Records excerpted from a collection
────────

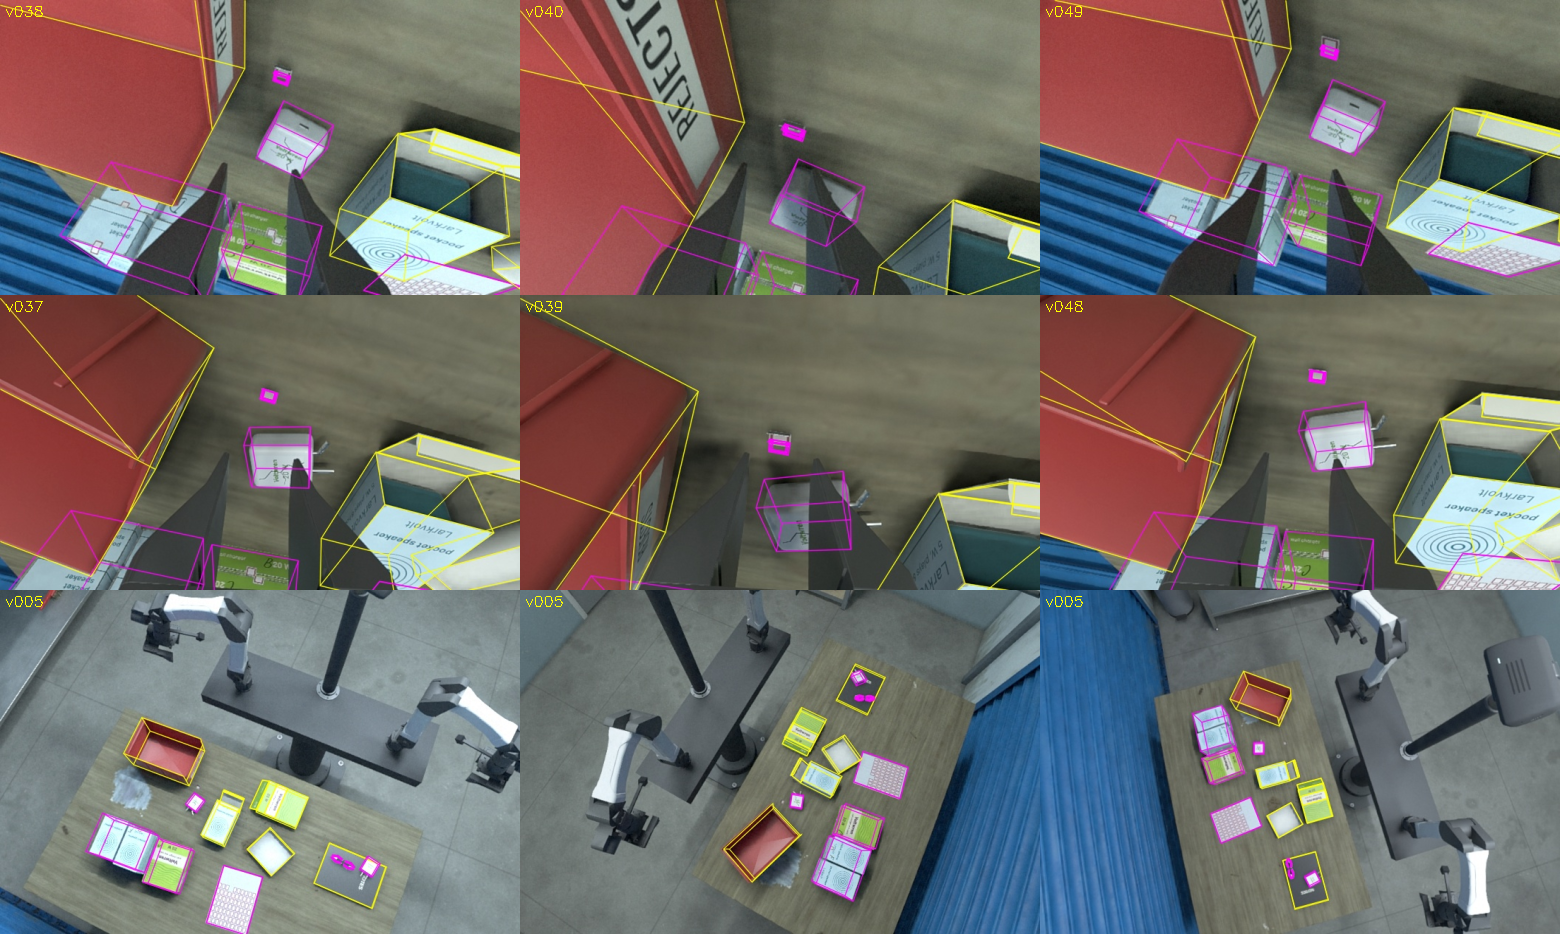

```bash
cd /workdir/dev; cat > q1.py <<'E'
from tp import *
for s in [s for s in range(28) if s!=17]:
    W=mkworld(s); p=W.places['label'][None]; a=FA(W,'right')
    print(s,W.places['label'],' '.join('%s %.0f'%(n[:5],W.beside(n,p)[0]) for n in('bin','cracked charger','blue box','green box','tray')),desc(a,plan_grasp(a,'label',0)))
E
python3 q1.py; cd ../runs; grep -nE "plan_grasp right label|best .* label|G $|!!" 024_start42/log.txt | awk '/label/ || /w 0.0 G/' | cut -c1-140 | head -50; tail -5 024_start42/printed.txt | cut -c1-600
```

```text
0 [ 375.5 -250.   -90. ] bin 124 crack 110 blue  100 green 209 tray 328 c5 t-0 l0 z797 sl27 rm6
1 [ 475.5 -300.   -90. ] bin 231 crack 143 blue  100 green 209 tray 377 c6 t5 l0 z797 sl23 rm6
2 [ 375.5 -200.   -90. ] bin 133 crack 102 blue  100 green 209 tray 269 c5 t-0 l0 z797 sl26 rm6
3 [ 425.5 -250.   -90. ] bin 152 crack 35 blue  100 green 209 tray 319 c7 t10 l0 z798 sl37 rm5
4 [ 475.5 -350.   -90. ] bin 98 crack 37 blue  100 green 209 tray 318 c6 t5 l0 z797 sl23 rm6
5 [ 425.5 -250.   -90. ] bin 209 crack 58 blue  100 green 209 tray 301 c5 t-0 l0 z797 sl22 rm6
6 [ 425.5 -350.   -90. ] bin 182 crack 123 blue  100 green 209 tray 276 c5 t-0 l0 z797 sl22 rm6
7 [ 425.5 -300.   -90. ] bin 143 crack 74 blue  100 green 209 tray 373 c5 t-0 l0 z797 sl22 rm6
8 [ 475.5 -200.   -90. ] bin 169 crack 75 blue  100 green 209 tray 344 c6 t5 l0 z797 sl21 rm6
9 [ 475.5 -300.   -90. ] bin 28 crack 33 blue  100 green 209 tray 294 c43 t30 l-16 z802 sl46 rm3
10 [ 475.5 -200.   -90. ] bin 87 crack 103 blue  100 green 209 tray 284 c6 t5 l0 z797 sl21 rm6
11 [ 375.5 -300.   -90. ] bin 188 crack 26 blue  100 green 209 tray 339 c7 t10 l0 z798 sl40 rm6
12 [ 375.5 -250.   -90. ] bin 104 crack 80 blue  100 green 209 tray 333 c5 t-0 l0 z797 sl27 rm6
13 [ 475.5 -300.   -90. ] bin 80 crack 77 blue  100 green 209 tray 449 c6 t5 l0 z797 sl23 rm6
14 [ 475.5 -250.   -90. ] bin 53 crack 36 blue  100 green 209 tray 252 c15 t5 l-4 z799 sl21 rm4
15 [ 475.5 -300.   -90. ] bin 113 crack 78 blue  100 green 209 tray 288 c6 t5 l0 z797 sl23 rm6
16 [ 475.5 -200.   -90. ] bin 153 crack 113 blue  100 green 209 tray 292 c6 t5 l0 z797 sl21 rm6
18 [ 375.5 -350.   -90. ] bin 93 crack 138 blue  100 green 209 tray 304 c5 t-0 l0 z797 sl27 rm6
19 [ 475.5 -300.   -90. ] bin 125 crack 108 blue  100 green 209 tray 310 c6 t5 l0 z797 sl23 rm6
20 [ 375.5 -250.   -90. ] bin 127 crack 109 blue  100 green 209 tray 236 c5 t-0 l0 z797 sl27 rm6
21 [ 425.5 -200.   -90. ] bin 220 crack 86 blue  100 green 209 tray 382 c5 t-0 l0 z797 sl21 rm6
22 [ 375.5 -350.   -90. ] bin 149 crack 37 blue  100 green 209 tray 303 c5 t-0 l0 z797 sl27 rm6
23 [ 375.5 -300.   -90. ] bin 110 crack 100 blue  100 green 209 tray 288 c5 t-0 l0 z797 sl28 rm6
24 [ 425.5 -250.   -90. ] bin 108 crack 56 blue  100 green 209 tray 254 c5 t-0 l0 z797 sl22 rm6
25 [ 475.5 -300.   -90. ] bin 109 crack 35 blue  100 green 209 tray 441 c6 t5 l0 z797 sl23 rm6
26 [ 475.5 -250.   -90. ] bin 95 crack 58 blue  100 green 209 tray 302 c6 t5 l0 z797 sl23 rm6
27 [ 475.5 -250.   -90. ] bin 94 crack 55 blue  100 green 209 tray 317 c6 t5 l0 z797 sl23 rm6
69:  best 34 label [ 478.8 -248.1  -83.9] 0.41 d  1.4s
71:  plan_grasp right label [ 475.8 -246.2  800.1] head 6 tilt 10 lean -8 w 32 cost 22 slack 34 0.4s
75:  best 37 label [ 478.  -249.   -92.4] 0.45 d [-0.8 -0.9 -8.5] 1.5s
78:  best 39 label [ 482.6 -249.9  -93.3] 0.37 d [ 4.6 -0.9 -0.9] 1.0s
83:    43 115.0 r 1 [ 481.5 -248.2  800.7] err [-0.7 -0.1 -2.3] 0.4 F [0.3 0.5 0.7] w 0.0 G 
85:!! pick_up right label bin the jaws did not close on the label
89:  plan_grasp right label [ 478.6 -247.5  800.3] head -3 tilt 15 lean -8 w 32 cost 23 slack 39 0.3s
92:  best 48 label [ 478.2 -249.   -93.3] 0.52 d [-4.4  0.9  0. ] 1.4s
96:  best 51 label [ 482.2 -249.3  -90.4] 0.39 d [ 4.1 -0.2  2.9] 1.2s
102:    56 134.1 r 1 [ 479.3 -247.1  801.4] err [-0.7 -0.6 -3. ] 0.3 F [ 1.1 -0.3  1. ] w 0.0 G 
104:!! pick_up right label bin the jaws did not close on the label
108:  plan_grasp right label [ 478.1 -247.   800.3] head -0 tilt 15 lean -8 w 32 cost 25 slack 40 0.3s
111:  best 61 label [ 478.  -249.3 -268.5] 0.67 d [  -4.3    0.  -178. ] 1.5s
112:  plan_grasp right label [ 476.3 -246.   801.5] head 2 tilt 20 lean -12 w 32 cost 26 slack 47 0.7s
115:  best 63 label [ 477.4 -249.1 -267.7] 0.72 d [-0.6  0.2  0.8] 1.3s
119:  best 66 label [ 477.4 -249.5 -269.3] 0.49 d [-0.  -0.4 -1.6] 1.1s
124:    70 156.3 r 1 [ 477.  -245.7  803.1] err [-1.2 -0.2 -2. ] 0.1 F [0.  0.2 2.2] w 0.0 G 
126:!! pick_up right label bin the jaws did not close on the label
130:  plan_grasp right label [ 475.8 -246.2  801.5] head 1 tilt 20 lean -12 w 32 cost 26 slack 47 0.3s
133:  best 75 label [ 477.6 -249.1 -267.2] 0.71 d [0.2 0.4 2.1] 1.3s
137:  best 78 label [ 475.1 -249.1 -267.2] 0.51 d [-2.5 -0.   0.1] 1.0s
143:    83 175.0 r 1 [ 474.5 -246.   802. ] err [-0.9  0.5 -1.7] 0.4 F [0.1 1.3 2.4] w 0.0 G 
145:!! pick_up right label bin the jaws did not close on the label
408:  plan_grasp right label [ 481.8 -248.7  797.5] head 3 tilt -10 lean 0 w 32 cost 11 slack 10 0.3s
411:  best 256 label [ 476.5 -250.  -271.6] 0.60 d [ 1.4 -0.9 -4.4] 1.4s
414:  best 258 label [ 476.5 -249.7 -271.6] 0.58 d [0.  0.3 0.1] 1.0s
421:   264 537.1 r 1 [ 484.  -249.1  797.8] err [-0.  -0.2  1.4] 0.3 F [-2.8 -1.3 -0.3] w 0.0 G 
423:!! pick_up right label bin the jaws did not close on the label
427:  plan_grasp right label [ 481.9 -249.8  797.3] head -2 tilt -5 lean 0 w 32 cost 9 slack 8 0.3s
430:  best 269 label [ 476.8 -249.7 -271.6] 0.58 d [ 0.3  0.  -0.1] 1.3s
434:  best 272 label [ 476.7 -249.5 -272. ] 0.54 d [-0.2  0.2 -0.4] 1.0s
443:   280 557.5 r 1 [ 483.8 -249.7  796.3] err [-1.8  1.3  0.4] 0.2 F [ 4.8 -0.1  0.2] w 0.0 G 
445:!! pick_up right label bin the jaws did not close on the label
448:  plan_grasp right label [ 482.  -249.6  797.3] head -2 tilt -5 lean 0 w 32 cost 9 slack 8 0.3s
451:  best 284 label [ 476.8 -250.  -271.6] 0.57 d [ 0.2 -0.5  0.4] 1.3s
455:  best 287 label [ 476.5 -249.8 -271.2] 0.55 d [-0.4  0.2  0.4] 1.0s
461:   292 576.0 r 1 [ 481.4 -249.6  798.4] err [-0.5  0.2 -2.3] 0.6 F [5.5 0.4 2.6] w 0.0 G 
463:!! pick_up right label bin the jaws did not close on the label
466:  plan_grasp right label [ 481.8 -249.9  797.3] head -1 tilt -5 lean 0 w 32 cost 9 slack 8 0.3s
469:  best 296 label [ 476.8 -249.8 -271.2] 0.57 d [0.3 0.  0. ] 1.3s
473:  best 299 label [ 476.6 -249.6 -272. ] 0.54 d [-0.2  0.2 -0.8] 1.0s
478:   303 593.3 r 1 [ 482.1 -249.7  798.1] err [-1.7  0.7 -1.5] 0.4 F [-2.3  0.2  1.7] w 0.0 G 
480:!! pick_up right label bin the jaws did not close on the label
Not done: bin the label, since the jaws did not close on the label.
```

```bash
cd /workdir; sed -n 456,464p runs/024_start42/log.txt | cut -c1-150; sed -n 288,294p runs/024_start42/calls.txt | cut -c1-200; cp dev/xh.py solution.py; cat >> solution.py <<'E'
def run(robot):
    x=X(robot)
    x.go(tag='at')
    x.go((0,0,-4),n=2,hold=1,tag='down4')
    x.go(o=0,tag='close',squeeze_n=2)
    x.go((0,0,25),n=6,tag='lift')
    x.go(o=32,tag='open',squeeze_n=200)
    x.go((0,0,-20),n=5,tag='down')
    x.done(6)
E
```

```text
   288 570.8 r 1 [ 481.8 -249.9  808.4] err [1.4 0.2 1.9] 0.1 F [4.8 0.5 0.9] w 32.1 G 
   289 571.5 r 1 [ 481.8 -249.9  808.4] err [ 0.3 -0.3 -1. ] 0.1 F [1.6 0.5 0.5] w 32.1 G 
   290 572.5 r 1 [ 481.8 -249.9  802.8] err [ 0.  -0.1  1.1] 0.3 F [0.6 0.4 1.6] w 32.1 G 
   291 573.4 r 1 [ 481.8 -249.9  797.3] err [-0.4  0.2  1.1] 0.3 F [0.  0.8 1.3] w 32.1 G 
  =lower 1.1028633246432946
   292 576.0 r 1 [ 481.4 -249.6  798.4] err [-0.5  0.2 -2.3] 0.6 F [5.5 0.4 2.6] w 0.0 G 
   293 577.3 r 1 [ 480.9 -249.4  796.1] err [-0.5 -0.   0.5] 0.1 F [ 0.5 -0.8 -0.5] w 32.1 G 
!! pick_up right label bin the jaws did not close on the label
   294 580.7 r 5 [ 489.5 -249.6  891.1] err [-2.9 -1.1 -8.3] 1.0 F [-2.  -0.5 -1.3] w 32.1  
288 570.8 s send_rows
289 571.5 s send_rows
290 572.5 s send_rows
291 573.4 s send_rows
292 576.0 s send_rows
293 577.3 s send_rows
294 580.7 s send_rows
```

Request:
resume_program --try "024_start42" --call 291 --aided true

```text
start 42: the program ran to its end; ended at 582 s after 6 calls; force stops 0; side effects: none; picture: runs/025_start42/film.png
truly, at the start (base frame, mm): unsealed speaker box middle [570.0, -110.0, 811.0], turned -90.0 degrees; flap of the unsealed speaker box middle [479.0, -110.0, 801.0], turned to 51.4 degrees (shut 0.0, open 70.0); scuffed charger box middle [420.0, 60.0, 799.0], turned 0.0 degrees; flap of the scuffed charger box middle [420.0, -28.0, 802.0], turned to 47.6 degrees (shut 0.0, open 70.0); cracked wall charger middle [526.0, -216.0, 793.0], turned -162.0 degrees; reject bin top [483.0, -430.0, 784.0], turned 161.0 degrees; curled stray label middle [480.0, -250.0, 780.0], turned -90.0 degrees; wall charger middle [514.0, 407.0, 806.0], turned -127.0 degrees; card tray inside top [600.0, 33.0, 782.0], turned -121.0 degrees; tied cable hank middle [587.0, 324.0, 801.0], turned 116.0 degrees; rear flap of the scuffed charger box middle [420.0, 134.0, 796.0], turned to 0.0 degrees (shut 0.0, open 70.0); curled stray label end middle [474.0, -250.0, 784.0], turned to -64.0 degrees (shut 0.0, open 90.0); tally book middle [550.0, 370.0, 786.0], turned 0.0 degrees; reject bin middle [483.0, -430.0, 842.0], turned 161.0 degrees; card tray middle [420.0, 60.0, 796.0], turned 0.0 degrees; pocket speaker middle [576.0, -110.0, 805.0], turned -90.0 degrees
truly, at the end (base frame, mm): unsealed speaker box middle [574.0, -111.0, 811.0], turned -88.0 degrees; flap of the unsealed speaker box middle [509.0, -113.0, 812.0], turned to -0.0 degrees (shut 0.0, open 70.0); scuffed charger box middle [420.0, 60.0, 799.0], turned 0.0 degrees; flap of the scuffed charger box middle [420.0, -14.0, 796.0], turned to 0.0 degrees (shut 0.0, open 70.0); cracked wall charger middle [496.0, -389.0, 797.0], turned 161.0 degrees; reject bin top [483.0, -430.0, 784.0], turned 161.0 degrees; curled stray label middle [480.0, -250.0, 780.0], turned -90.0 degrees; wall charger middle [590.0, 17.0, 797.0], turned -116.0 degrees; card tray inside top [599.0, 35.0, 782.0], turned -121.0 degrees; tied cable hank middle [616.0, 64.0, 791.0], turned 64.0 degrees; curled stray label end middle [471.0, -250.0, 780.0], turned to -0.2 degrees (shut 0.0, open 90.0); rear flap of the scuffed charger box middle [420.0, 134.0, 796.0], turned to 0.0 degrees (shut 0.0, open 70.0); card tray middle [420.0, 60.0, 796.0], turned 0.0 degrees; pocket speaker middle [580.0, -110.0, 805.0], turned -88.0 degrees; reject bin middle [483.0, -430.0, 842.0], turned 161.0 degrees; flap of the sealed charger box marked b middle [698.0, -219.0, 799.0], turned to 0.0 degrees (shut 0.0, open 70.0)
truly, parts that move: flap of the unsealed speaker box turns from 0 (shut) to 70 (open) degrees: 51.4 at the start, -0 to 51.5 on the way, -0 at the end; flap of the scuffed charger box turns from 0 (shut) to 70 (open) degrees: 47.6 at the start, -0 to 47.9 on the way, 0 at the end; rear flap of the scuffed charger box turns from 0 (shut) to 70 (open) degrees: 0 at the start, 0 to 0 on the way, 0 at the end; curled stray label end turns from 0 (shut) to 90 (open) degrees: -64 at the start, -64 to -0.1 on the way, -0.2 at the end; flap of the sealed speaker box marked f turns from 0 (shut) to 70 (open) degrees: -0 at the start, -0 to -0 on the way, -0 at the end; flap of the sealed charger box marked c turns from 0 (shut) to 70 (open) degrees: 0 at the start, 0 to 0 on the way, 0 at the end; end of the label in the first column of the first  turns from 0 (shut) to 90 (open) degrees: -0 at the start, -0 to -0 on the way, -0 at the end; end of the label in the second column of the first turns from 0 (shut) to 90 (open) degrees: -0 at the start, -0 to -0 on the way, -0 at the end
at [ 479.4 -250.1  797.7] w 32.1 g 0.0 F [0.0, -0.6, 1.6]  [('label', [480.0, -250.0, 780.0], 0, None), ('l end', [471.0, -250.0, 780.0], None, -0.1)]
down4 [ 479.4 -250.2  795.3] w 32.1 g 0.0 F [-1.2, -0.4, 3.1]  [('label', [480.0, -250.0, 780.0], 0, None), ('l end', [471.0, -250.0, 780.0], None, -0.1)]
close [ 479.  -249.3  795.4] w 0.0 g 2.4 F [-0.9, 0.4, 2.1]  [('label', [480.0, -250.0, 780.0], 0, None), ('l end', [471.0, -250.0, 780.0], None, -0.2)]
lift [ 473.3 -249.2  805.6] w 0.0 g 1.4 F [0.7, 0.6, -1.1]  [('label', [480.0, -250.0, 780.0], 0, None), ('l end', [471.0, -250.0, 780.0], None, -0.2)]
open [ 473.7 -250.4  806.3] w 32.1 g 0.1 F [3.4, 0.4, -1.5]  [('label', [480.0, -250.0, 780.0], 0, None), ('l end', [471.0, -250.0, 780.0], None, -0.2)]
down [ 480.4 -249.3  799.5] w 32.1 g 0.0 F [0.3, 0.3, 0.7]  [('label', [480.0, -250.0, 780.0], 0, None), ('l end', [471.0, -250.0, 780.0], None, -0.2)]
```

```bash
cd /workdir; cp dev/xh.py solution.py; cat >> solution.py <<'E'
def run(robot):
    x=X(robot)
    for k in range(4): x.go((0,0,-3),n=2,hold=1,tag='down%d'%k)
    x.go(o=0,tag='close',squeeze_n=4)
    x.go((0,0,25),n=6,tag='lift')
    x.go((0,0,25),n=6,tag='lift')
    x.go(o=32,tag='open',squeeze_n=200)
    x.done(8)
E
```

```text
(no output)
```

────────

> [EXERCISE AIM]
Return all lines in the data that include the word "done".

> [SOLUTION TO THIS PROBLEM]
Not done: bin the label, since the jaws did not close on the label.
    x.done(6)
    x.done(8)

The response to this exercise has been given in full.